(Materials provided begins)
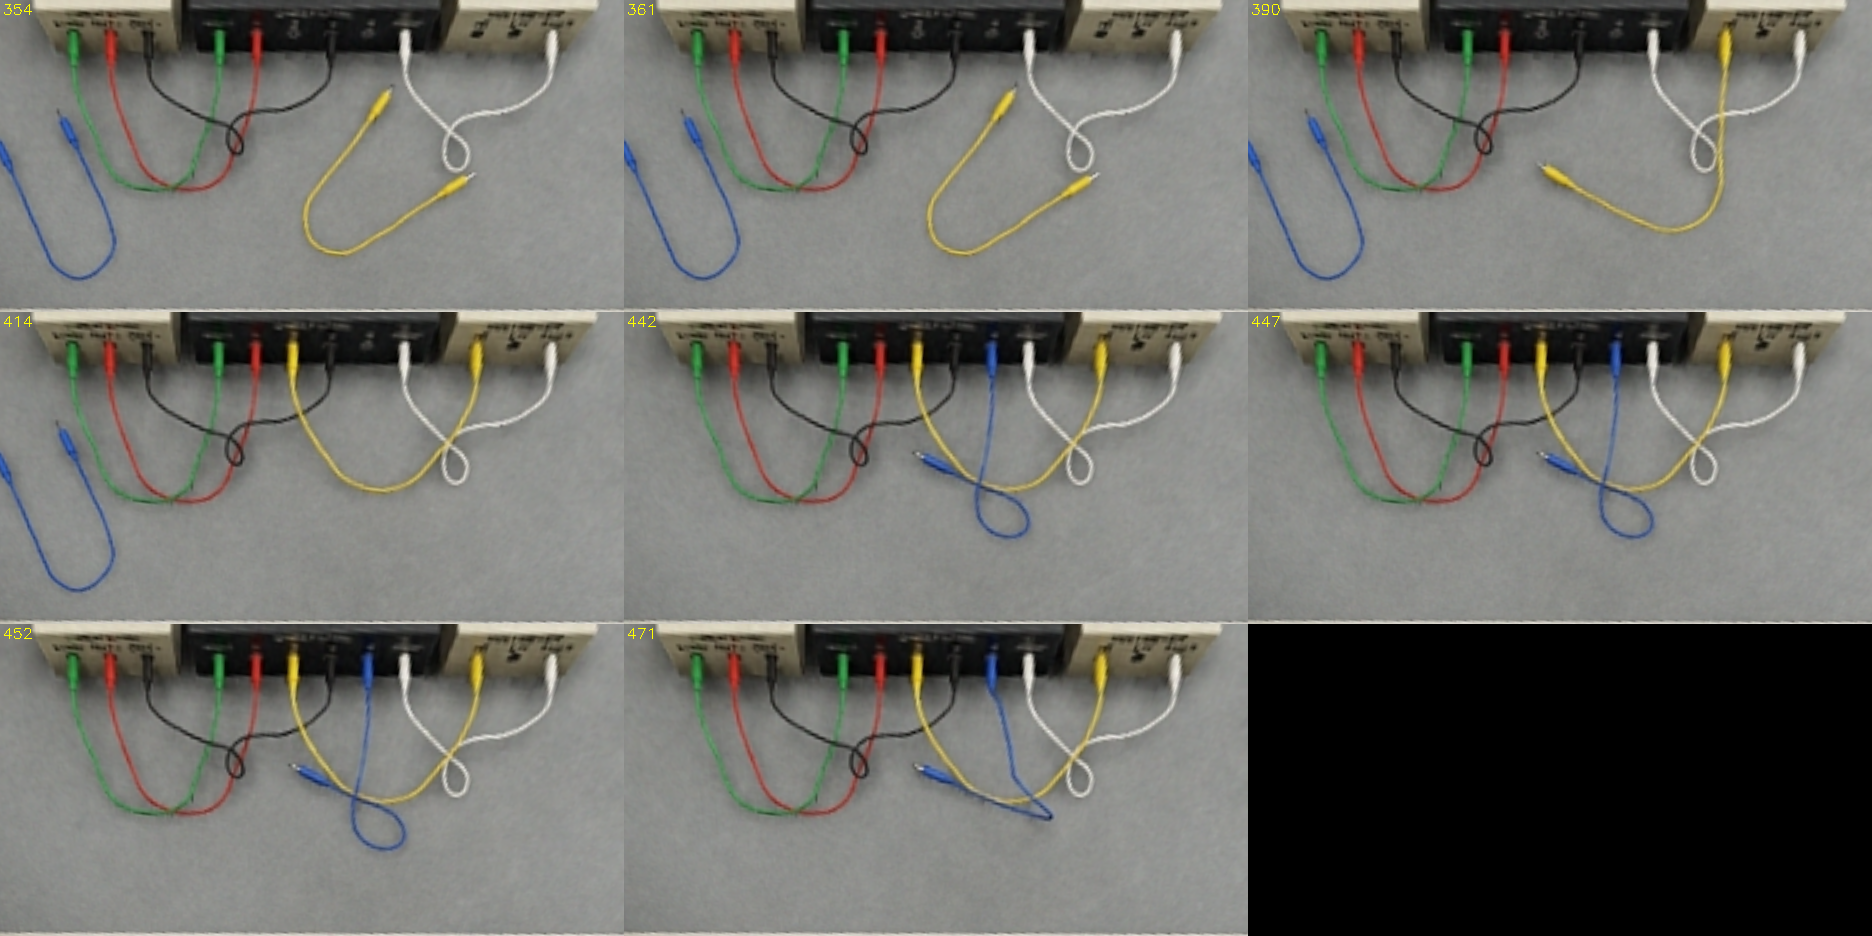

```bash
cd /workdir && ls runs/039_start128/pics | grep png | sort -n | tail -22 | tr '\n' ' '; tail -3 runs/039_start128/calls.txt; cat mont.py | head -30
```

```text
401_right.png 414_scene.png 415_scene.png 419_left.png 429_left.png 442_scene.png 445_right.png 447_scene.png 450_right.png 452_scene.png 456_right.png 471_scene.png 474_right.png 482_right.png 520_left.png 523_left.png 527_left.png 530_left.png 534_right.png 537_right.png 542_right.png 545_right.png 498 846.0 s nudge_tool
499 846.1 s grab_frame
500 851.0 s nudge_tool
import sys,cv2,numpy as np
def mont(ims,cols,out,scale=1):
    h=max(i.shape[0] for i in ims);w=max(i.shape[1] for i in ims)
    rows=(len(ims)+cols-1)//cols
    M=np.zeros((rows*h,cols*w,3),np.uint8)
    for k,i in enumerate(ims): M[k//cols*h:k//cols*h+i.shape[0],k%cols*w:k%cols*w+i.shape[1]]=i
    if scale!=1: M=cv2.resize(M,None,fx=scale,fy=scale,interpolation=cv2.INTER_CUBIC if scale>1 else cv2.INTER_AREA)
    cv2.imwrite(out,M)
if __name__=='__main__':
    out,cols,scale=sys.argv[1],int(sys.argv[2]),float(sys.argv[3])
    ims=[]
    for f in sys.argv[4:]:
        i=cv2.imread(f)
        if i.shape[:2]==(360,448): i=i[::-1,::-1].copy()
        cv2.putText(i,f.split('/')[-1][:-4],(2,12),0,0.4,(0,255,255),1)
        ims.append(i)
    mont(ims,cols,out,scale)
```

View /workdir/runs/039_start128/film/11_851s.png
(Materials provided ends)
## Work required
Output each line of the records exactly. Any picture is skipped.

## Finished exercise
```bash
cd /workdir && ls runs/039_start128/pics | grep png | sort -n | tail -22 | tr '\n' ' '; tail -3 runs/039_start128/calls.txt; cat mont.py | head -30
```

```text
401_right.png 414_scene.png 415_scene.png 419_left.png 429_left.png 442_scene.png 445_right.png 447_scene.png 450_right.png 452_scene.png 456_right.png 471_scene.png 474_right.png 482_right.png 520_left.png 523_left.png 527_left.png 530_left.png 534_right.png 537_right.png 542_right.png 545_right.png 498 846.0 s nudge_tool
499 846.1 s grab_frame
500 851.0 s nudge_tool
import sys,cv2,numpy as np
def mont(ims,cols,out,scale=1):
    h=max(i.shape[0] for i in ims);w=max(i.shape[1] for i in ims)
    rows=(len(ims)+cols-1)//cols
    M=np.zeros((rows*h,cols*w,3),np.uint8)
    for k,i in enumerate(ims): M[k//cols*h:k//cols*h+i.shape[0],k%cols*w:k%cols*w+i.shape[1]]=i
    if scale!=1: M=cv2.resize(M,None,fx=scale,fy=scale,interpolation=cv2.INTER_CUBIC if scale>1 else cv2.INTER_AREA)
    cv2.imwrite(out,M)
if __name__=='__main__':
    out,cols,scale=sys.argv[1],int(sys.argv[2]),float(sys.argv[3])
    ims=[]
    for f in sys.argv[4:]:
        i=cv2.imread(f)
        if i.shape[:2]==(360,448): i=i[::-1,::-1].copy()
        cv2.putText(i,f.split('/')[-1][:-4],(2,12),0,0.4,(0,255,255),1)
        ims.append(i)
    mont(ims,cols,out,scale)
```

View /workdir/runs/039_start128/film/11_851s.png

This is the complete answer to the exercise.